Aktualisiert: 2. Jan.

2021 war ein intensives Jahr mit Höhen und Tiefen. In einem weiteren Pandemie-Jahr war unser Ziel bei VirtuallyThere: Mit Virtual Reality die Versorgung von Angstpatient:innen zu verbessern – gerade jetzt! Optimistisch und mit viel Schwung starteten wir ins Jahr und passierten mit der VirtuallyThere-App einen wichtigen Meilenstein. Warum ich Ende November kurz davor, mein Unternehmen aufzugeben und wie daraus überraschend etwas ganz Neues entstand, liest Du in meinem persönlichen Jahresrückblick.

Inhalt

  1. Was habe ich mir für 2021 vorgenommen und wie ist es gelaufen?
  2. Ein Meilenstein: Die VirtuallyThere-App geht an den Start
  3. Raus aus dem Angestellten-Job, Vollgas als Unternehmerin
  4. VirtuallyThere kommt groß raus: im Podcast, auf der (virtuellen) Bühne und auf der Titelseite
  5. Voller Schwung und mit großen Plänen ins zweite Halbjahr
  6. Ich gebe auf
  7. Creating realities: So geht es 2022 weiter

Was habe ich mir für 2021 vorgenommen und wie ist es gelaufen?

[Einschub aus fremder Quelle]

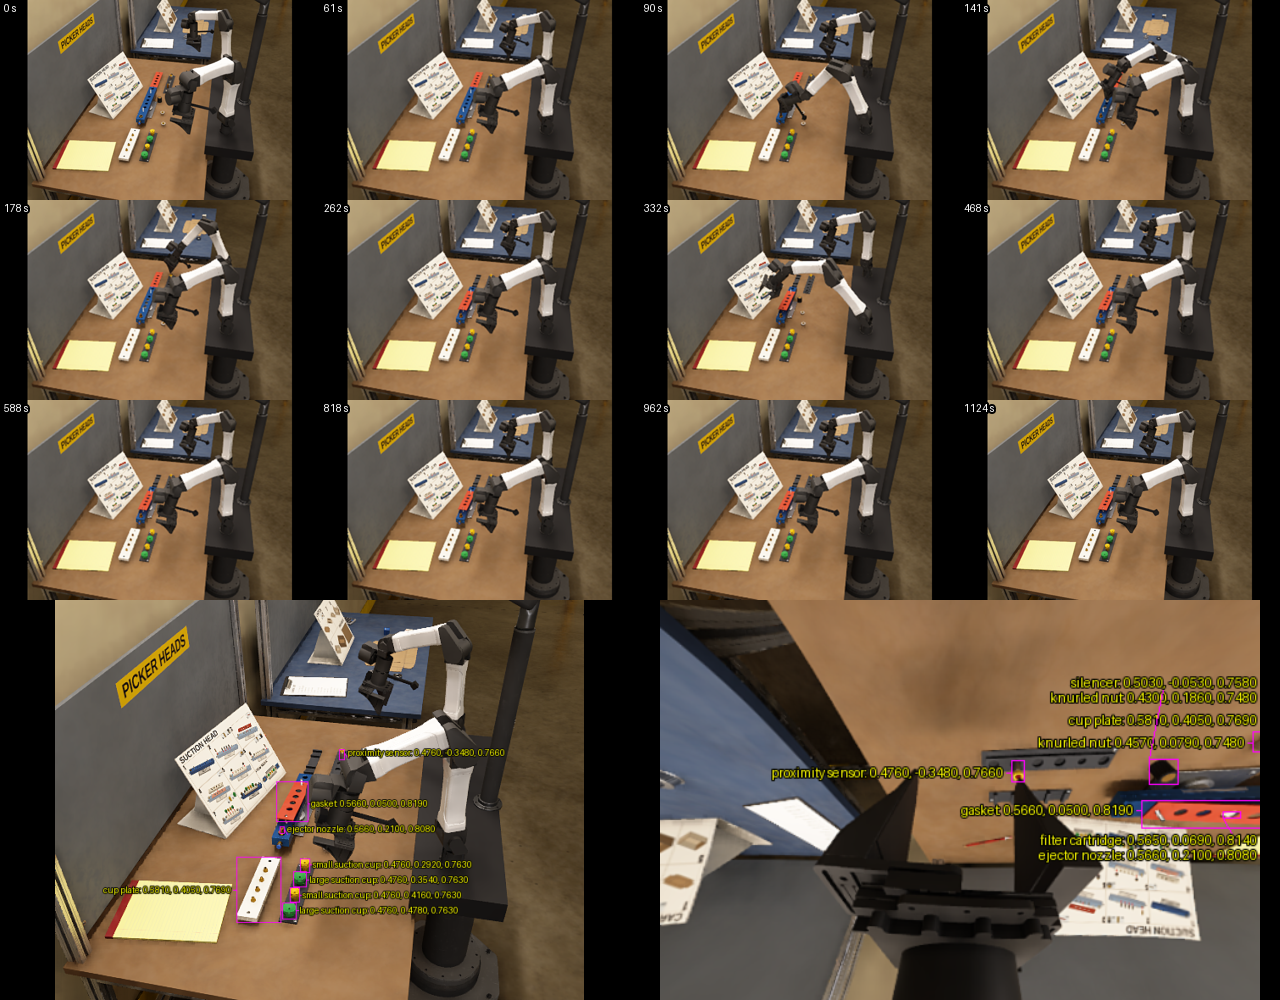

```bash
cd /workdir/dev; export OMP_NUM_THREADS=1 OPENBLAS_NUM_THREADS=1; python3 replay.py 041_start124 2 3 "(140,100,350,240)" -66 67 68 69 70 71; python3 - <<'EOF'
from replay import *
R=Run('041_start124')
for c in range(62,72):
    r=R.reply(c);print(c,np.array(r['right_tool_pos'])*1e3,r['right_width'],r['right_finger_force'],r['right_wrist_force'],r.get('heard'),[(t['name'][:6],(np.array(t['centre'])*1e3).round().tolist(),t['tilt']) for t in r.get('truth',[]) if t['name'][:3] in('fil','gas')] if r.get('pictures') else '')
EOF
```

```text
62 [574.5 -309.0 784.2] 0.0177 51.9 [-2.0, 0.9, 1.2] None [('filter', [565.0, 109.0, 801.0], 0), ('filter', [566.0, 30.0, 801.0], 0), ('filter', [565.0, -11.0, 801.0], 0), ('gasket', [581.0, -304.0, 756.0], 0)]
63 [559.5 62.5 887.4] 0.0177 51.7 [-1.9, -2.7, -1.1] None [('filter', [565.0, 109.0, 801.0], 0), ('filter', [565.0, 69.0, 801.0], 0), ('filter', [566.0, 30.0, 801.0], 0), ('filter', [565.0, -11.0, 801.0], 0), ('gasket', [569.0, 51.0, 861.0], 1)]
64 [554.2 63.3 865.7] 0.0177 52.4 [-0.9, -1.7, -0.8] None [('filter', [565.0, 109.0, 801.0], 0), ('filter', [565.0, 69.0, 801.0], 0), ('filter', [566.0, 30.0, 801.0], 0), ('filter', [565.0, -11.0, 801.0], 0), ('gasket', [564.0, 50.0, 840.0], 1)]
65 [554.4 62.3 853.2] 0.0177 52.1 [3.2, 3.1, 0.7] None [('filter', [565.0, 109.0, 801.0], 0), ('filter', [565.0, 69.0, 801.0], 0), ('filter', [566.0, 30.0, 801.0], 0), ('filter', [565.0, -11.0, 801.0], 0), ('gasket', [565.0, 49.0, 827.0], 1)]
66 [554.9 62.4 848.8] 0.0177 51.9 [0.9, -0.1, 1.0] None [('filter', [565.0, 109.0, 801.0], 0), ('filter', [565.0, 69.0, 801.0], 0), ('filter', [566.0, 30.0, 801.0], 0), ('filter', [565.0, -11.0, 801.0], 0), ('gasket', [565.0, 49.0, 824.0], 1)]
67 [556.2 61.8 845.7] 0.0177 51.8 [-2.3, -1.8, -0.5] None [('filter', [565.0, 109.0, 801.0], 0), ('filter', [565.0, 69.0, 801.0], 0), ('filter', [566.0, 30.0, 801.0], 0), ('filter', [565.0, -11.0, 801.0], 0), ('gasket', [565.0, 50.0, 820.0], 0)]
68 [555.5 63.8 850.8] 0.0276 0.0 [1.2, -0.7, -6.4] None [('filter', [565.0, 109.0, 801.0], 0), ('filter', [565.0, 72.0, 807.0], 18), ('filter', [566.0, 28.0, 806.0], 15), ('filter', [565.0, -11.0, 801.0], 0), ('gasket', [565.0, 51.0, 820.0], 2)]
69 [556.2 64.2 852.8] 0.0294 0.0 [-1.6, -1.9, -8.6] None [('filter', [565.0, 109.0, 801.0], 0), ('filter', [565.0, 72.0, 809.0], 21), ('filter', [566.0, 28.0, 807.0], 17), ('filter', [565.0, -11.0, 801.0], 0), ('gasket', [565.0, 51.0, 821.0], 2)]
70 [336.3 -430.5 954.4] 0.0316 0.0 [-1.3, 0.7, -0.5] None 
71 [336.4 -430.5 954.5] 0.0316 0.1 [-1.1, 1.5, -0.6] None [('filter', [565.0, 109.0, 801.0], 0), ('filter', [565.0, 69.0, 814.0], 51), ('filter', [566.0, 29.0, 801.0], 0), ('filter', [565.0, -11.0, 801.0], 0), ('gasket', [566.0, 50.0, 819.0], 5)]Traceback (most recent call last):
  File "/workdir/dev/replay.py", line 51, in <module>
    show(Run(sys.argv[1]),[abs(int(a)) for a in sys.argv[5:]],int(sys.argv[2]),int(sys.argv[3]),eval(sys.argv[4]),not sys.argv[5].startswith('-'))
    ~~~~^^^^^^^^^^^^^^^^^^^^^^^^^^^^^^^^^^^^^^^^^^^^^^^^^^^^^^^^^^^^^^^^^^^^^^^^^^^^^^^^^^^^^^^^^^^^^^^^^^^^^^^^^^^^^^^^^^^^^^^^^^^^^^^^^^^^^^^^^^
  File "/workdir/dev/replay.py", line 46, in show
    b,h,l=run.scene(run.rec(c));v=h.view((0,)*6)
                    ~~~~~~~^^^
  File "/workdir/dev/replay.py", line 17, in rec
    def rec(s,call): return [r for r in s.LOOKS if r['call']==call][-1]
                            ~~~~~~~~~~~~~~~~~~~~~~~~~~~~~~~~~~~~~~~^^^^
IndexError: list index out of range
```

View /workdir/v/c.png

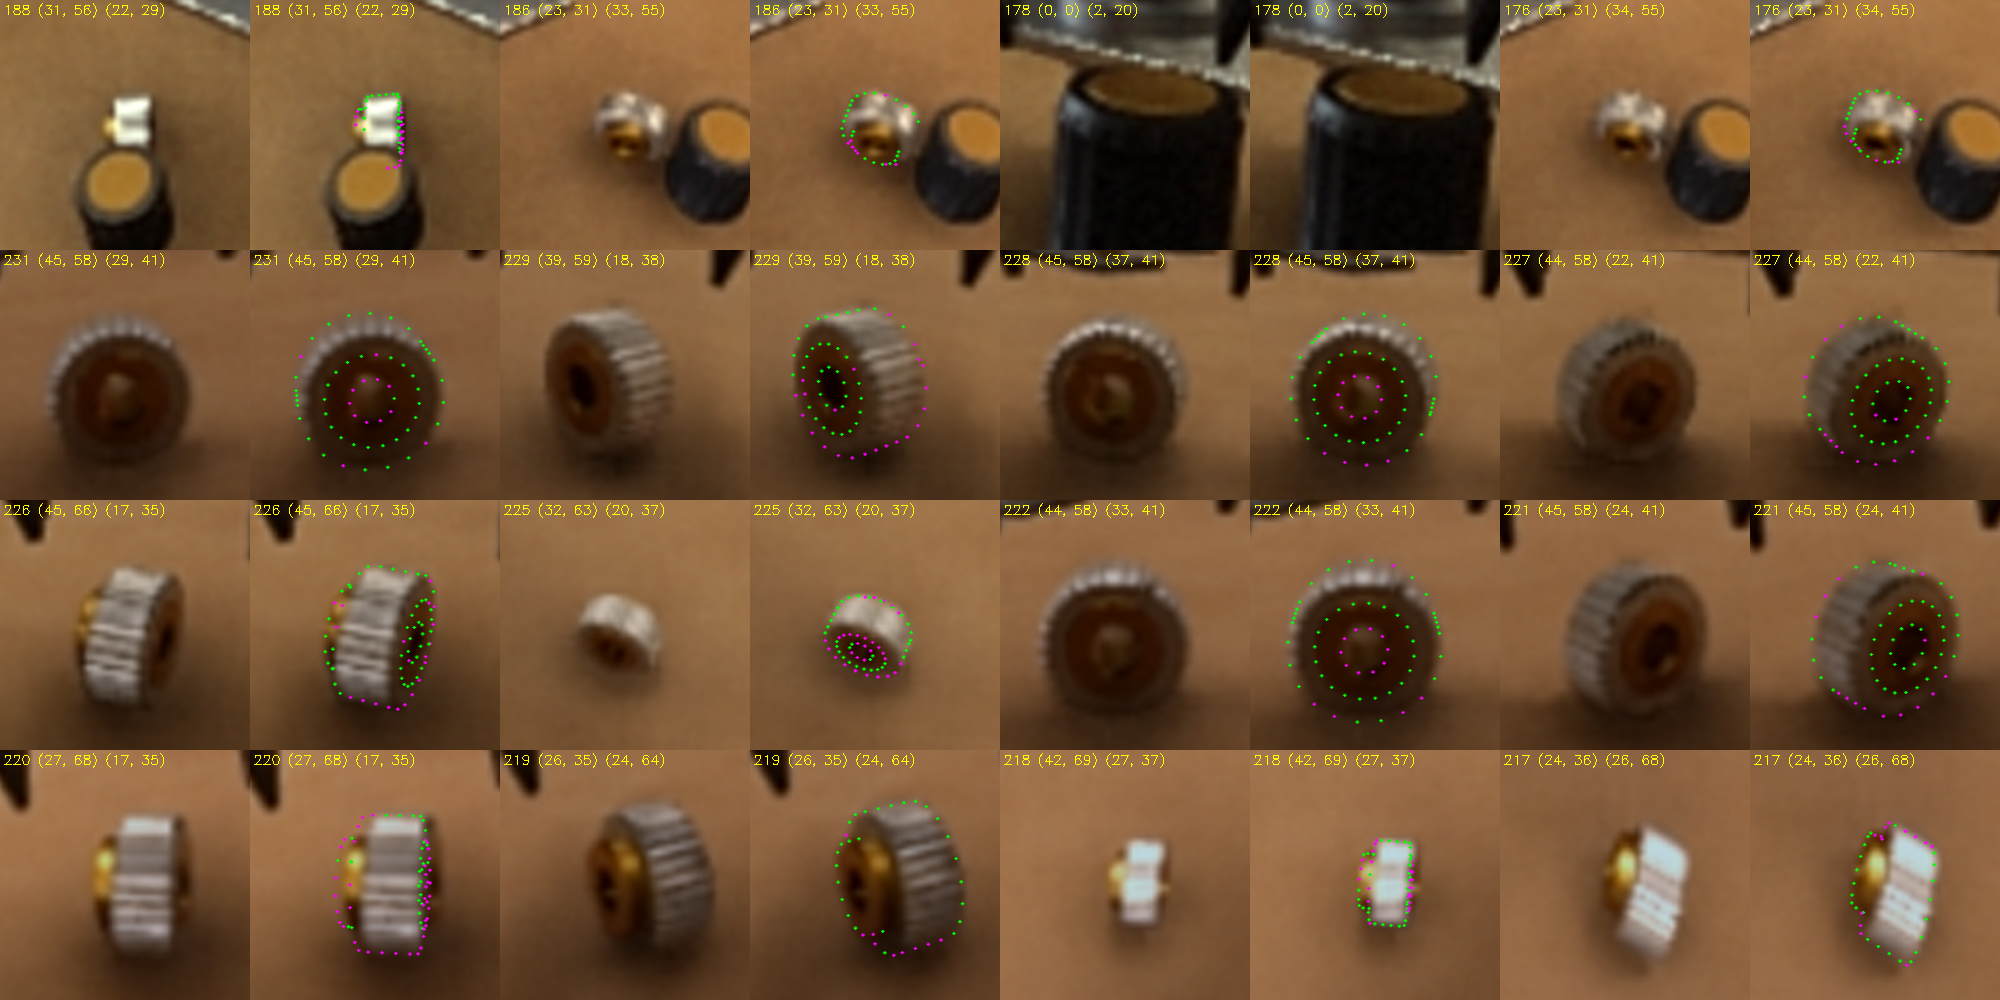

In meinem Jahresrückblick 2020 mit dem Titel “Ausgebremst und Gas gegeben” habe ich mir für 2021 ein Motto gegeben: “Raus damit!” lautete es. Richtig durchstarten wollte ich mit VirtuallyThere nach dem Lockdown und der Corona-Zeit – äh, genau 😣 Auch wenn das nicht so geplant war: Ich wollte gerade jetzt das Beste aus der Situation machen: Virtual Reality soll zu einem selbstverständlichen Instrument in der psychotherapeutischen Praxis machen, um damit die Versorgung von Angstpatient:innen zu verbessern. Gerade in Zeiten von Kontaktbeschränkungen können virtuelle Therapie-Umgebungen die Welt in die Praxis holen – virtuelles Autofahren, ein Spaziergang über den Wochenmarkt oder ein vollgedrängtes Volksfest, auf einen Aussichtsturm steigen. Damit können Therapeut:innen ganz gezielt, kontrolliert und sicher angstauslösende Situationen herstellen und ihre Patient:innen direkt in der Stunde begleiten. Was wir nicht ganz auf dem Schirm hatten war, dass die Pandemie die Therapeut:innen selbst wahnsinnig belastet! Lange Arbeitstage, lange Wartelisten, Verwaltung, Vorschriften und das dünner werdende Nervenkostüm der Patient:innen zehrt an den Ressourcen. Ich merke, dass auch unsere enthusiastischsten Kund:innen oft Mühe haben, ihren Praxisalltag zu bewältigen. Es ist ein verflixtes Dilemma! Die Arbeit mit Virtual Reality spart so viel Vorbereitungszeit. Zeit, die unsere Nutzer:innen dringend an anderer Stelle benötigen. Auch wenn der Einstieg in die Arbeit mit Virtual Reality inzwischen in einem halben Tag locker machbar ist: viele Therapeut:innen haben einfach nicht den Kopf, sich jetzt ein neues Werkzeug anzueignen. Es brachte mich fast zur Verzweiflung: Wir haben eine Lösung, die Therapeut:innen gerade jetzt unterstützt – und konnten sie nicht großflächig in die Praxis bringen. Es ganz einfach nicht die Lösung, was für Therapeut:innen naheliegend erschien. Doch genau das sollte die Geburtsstunde eines ganz neuen Angebotes sein. Ein Angebot, das jetzt auch “raus” darf (dazu gleich mehr!).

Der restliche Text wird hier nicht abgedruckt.